The Norman conquest of England in the 11th century brought England and France together politically. As a result, French language replaced English as the language of administration, and, in fact, of the educated classes, both French and English. In spite of all this English did not stop to evolve. Ironically, it grew more rapidly in this period owing to quite a number of factors. The growing feeling of hostility towards the French people, the Englishness of the Norman French who had been in England for few centuries coupled with the ascendancy of middle and peasant classes brought about the decline of French Language. The trend also ensured a rise in importance of the language they spoke i.e. English. The English language underwent great change during that period. The grammar was simplified and most of its inflections were lost. This happened because at that time English was largely unwritten, and was used only by the ordinary people. Some ten thousand words were introduced into the language from French in order to supply the deficiencies of the English Language with regard to cultural and administrative matters. The invention of press increased literacy, and resulted in fixing of the English language which was resistant to change. There was also a development and increase in the vocabulary stock of the language as worldwide exploration began, and frontiers of scientific knowledge were pushed back.

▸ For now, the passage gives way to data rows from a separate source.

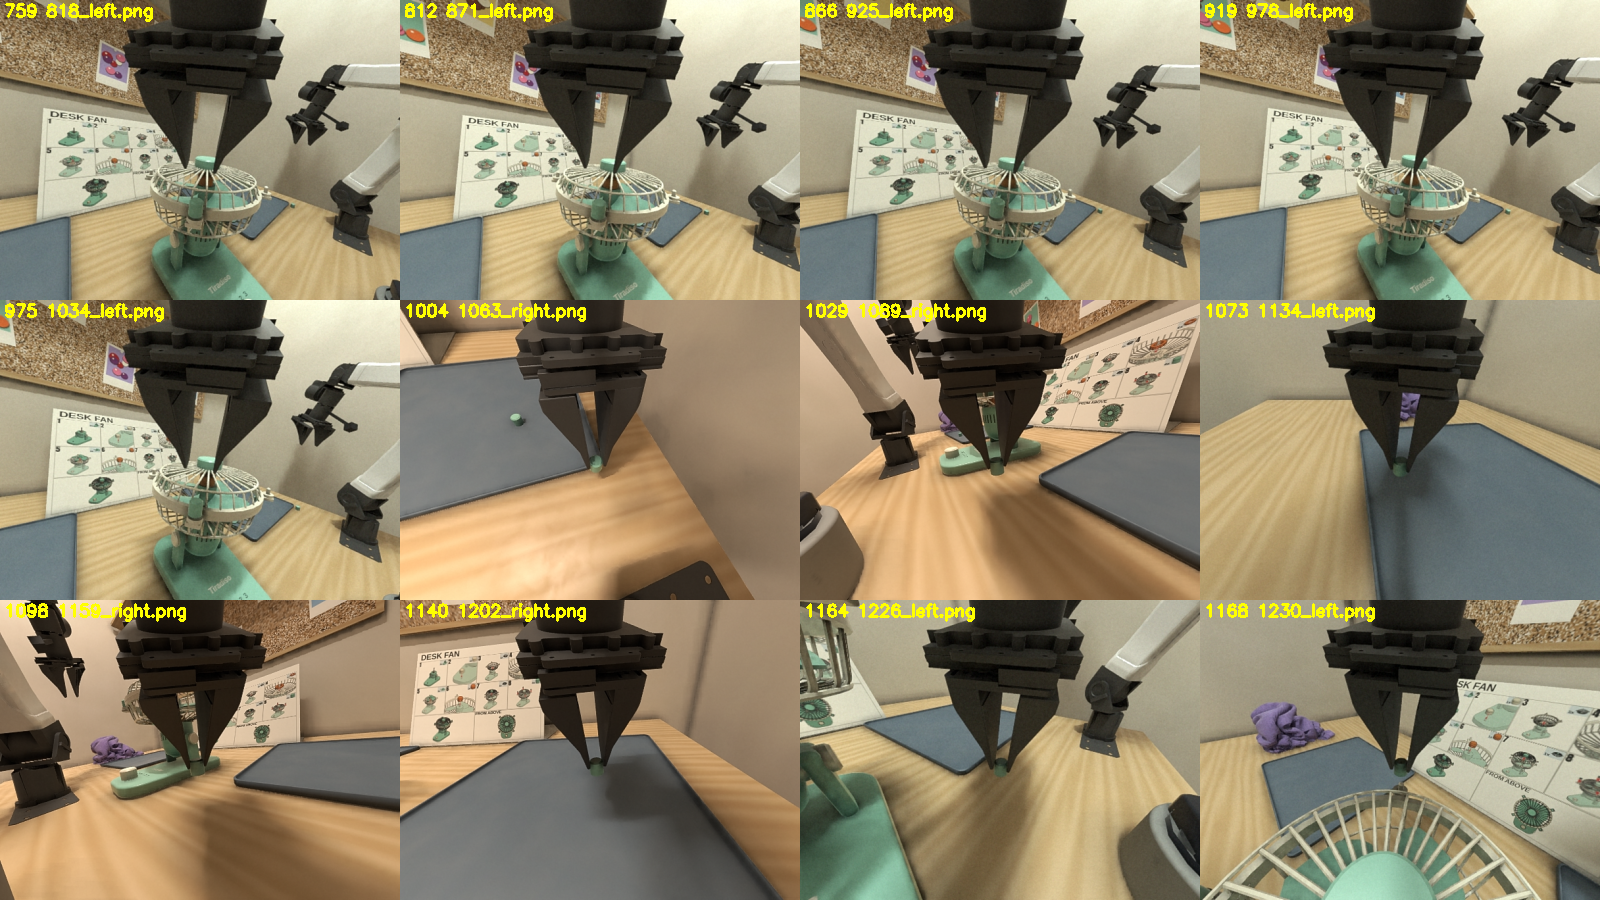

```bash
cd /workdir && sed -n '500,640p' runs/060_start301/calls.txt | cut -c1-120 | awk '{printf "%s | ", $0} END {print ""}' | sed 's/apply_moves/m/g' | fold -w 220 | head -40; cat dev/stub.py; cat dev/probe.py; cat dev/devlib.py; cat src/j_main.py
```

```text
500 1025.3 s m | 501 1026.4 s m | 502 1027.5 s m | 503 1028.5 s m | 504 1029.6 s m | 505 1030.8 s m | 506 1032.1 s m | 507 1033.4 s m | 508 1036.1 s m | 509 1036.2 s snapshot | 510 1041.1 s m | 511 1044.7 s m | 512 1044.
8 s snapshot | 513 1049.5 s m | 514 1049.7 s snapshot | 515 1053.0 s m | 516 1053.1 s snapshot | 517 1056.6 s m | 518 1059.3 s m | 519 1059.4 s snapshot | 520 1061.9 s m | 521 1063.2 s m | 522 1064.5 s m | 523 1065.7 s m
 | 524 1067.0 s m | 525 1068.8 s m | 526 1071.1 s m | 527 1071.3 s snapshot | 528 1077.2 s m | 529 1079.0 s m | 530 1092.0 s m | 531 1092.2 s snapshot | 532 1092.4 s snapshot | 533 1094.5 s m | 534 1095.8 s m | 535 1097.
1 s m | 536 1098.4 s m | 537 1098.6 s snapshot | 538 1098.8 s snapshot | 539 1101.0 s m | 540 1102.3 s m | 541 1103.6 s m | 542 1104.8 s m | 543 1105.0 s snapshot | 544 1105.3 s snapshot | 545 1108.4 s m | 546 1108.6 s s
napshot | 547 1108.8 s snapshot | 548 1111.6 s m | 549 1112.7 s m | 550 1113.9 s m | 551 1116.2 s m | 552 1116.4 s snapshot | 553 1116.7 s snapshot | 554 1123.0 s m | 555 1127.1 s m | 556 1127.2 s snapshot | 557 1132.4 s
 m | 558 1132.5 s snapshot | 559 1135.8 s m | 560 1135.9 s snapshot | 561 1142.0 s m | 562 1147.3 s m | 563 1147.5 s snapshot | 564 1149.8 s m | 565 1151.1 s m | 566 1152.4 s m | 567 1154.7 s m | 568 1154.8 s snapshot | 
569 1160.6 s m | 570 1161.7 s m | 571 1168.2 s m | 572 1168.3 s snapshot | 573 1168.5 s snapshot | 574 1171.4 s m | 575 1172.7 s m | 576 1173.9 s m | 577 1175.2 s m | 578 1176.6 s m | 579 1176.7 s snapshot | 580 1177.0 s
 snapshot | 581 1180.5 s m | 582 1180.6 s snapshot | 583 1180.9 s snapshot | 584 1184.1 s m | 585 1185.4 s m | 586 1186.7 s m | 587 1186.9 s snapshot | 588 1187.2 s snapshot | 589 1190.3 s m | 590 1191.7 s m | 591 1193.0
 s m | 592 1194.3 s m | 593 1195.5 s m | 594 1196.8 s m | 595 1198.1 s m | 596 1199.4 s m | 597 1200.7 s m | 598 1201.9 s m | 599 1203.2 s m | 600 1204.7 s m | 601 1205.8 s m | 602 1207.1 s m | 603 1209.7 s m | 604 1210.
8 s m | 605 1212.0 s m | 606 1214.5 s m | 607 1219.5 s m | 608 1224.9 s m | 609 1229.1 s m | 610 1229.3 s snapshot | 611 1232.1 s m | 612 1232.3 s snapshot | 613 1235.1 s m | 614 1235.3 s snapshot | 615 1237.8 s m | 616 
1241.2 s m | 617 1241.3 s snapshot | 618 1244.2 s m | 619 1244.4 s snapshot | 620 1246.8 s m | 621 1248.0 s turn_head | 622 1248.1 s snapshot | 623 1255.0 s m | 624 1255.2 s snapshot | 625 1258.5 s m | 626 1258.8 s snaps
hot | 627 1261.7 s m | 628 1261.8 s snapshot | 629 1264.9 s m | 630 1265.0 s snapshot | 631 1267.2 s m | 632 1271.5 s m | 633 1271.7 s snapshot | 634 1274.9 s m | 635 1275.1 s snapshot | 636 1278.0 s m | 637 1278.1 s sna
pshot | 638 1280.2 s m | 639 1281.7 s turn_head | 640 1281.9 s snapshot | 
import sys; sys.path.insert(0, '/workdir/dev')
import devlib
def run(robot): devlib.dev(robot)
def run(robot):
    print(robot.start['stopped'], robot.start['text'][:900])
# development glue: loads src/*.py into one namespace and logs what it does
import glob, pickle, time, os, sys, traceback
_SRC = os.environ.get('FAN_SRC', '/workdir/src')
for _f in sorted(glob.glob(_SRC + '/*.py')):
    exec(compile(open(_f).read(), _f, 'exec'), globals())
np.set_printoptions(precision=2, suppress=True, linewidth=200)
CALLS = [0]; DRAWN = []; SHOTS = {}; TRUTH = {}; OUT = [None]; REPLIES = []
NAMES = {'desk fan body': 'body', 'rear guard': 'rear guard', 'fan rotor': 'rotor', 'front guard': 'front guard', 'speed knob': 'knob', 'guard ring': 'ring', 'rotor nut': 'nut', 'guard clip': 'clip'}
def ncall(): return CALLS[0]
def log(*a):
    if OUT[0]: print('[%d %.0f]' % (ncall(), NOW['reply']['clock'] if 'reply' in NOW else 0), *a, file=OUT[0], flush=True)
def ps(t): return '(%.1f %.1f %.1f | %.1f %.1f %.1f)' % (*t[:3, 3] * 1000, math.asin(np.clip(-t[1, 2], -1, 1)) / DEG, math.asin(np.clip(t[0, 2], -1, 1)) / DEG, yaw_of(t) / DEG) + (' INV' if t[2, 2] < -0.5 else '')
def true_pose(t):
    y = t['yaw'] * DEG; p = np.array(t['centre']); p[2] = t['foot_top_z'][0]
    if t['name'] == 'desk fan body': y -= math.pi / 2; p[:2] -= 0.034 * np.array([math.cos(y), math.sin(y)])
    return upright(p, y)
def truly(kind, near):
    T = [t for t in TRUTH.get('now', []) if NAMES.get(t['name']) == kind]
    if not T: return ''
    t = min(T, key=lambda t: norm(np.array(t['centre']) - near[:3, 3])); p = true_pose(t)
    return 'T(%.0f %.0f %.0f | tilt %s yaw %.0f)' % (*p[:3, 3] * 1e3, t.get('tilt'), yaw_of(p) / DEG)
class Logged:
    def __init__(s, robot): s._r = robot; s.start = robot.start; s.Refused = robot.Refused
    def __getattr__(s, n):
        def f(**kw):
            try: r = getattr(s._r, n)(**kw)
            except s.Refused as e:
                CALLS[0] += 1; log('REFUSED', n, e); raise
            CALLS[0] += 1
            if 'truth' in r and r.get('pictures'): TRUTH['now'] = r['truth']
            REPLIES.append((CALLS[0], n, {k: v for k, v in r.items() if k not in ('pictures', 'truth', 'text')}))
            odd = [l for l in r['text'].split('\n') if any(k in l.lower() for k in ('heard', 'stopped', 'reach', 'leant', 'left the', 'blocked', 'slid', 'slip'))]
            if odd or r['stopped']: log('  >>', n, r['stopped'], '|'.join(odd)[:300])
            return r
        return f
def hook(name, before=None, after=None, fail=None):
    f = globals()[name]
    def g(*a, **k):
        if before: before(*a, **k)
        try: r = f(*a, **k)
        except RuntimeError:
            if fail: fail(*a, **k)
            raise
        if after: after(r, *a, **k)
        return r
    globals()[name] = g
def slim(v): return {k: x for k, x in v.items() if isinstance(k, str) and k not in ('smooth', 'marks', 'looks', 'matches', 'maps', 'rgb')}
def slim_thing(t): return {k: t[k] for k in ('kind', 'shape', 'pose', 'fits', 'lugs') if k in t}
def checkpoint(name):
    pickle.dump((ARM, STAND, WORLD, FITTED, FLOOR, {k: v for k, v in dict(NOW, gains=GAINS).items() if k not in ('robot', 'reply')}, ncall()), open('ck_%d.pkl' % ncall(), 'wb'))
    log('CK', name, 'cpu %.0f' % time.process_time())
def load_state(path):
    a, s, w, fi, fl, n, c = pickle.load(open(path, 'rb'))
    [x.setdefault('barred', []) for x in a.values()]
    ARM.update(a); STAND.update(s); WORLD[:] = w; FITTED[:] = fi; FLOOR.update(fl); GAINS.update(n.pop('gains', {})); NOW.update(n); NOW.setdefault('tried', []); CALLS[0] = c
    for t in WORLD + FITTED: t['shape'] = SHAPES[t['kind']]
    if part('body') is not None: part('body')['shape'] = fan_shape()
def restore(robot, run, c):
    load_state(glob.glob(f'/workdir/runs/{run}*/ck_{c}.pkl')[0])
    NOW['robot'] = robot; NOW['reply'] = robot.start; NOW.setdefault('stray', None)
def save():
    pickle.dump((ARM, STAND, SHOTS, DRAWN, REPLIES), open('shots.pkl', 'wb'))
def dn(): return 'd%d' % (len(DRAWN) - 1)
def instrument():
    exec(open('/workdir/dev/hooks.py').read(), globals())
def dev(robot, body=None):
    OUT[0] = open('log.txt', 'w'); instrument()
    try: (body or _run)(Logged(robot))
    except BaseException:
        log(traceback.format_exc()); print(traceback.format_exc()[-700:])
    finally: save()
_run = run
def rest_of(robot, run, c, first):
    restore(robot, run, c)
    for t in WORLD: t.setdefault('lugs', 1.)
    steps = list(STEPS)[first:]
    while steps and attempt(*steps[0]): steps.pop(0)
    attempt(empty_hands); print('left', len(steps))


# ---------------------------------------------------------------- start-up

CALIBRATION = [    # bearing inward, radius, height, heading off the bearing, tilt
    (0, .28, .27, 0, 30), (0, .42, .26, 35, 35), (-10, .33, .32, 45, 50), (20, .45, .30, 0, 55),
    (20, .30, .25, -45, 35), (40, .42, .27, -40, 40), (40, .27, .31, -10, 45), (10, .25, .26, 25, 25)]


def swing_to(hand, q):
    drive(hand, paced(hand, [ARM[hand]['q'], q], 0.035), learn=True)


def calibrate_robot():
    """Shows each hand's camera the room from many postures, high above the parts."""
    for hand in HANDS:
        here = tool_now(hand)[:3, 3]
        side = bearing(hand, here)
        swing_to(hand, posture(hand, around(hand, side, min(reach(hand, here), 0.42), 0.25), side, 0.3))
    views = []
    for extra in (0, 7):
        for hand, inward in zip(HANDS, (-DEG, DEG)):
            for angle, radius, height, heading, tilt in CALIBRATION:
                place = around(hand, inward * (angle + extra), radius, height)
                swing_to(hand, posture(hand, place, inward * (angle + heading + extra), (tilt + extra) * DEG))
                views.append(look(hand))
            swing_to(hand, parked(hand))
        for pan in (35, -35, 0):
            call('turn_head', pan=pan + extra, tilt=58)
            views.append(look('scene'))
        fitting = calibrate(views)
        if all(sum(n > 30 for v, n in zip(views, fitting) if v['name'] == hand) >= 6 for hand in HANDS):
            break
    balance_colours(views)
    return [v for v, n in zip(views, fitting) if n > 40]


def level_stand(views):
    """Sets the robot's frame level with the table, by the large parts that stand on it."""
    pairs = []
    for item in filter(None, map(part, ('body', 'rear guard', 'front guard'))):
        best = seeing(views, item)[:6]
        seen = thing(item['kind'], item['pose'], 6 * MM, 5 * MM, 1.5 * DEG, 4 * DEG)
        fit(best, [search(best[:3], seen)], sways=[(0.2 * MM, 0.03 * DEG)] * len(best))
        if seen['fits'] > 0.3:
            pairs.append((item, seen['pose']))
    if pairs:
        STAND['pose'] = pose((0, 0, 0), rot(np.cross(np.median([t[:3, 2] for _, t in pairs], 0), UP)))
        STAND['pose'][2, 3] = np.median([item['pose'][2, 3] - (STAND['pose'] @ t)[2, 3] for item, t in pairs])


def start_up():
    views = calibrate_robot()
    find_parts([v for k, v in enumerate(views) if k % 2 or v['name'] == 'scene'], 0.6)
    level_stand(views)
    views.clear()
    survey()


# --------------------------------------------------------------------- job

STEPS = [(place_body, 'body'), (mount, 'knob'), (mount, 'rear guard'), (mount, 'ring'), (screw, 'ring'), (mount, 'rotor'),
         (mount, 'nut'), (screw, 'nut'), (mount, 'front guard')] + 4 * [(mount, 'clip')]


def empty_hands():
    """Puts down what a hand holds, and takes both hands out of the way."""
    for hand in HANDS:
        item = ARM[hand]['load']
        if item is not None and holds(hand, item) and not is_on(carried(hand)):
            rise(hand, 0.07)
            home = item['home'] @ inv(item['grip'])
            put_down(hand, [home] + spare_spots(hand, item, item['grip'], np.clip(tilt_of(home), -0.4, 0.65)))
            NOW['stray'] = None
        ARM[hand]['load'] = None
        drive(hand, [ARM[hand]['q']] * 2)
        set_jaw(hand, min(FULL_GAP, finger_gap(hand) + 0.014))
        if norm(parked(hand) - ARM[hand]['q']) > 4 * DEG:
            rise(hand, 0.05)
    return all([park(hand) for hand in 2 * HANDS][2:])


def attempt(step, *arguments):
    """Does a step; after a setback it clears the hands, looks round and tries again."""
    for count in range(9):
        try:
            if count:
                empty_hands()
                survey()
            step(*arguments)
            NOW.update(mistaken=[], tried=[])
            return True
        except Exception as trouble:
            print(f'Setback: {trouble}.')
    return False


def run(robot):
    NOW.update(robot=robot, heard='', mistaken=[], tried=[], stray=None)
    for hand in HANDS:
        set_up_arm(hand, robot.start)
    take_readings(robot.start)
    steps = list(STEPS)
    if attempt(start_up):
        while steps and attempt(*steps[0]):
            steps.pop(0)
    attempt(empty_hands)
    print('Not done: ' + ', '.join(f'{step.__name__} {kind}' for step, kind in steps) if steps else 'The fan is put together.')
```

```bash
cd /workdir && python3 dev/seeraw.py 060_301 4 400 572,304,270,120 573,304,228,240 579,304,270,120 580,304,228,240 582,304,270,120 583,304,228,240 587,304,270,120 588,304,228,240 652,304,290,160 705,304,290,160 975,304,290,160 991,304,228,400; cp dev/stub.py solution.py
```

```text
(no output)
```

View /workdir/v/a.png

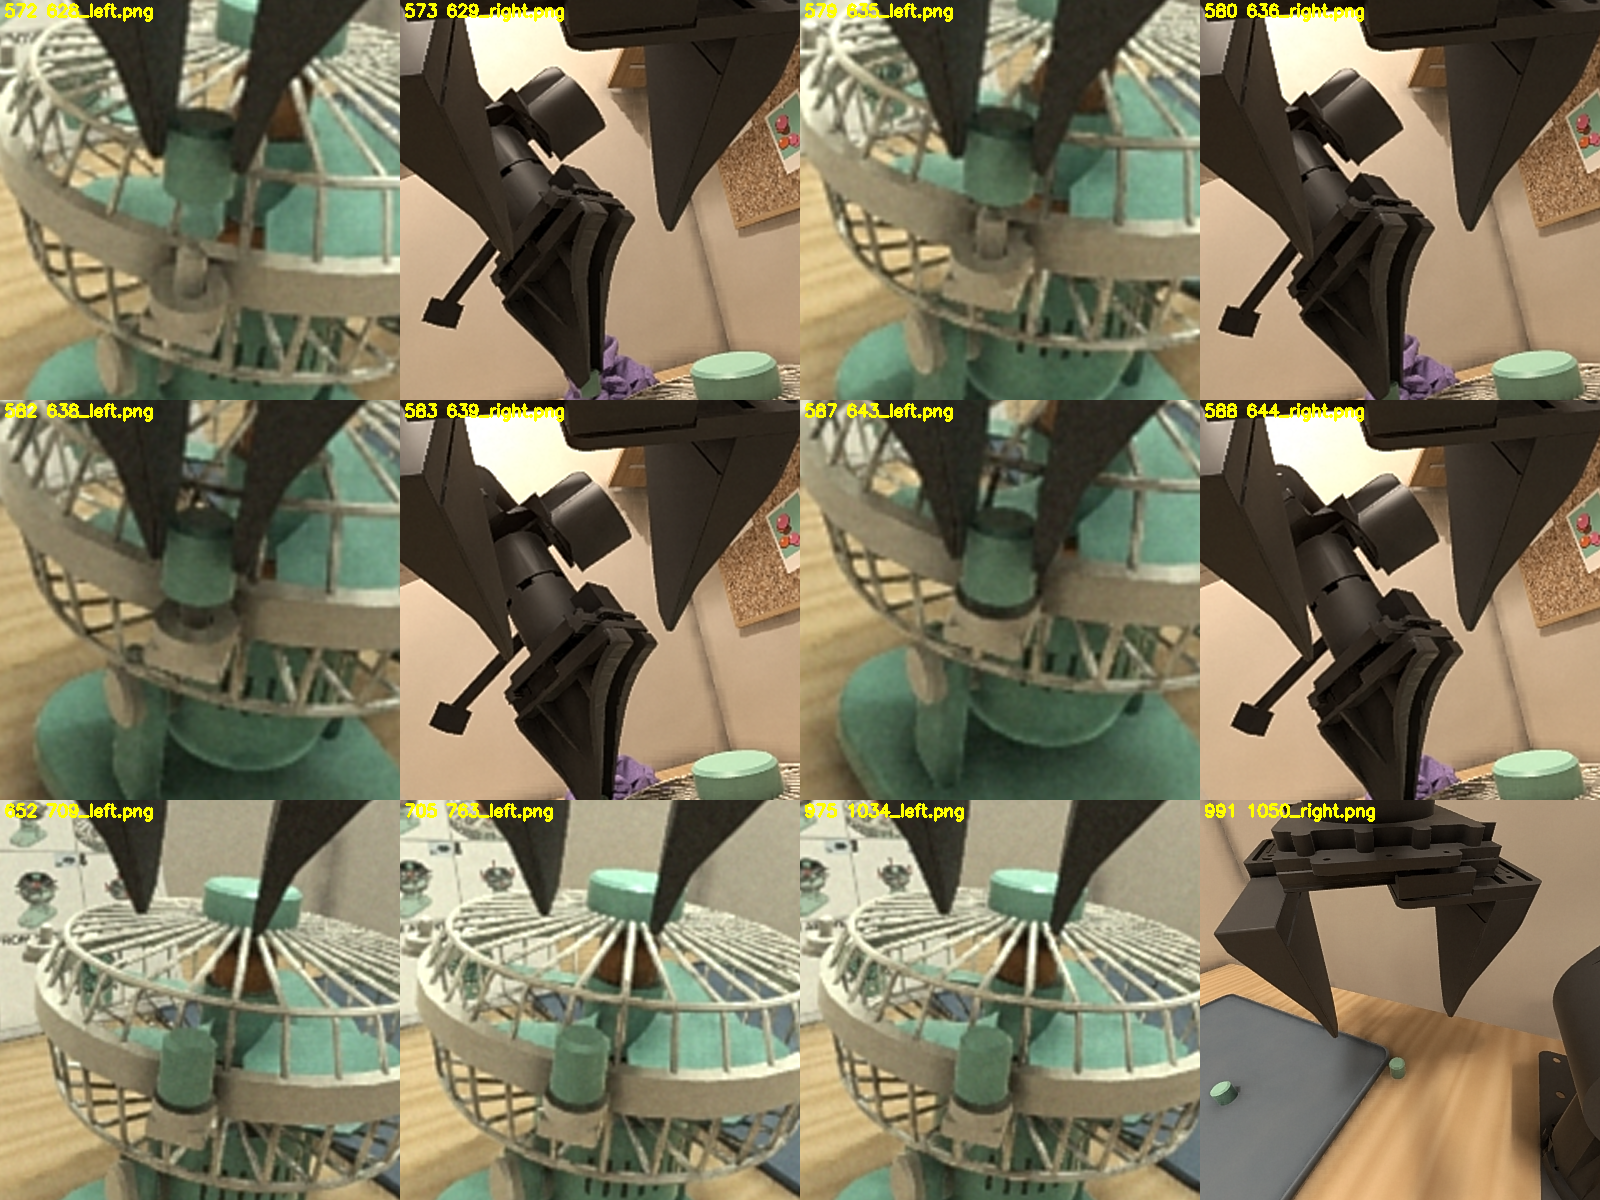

The start of global spread of English began in the period between 1600 and 1750, as explorers, colonizers, traders and settlers went out from the British Isles to various parts of the world. The goddess of fortune was on the side of the British, because the power of existing colonial powers i.e. Portugal and Spain was fast dwindling, and the only close rival to the British i.e. France was contained, and in some cases evicted with clever maneuverings, for instance from that of a large tract of Central North America. Even after the American war of independence, in which Britain lost her American possessions, the U.S has to this date remained an English speaking country. In fact, all the immigrants to the U.S need to learn this language in order to get service. Similarly in 1600 East India Company sought trade concessions from the Moguls. By and by with the weakening of the House of Moguls, and virtual balkanization of the Mogul empire, the British got their hold stronger, eventually making almost the entire Indian sub-continent to be the part of British empire. In the 18th century mass migration to the continent of Australia began whereas Africa was started being discovered in the 19th century. Now, English is being spoken throughout the eastern and southern parts of Africa, and in large tracts of West Africa.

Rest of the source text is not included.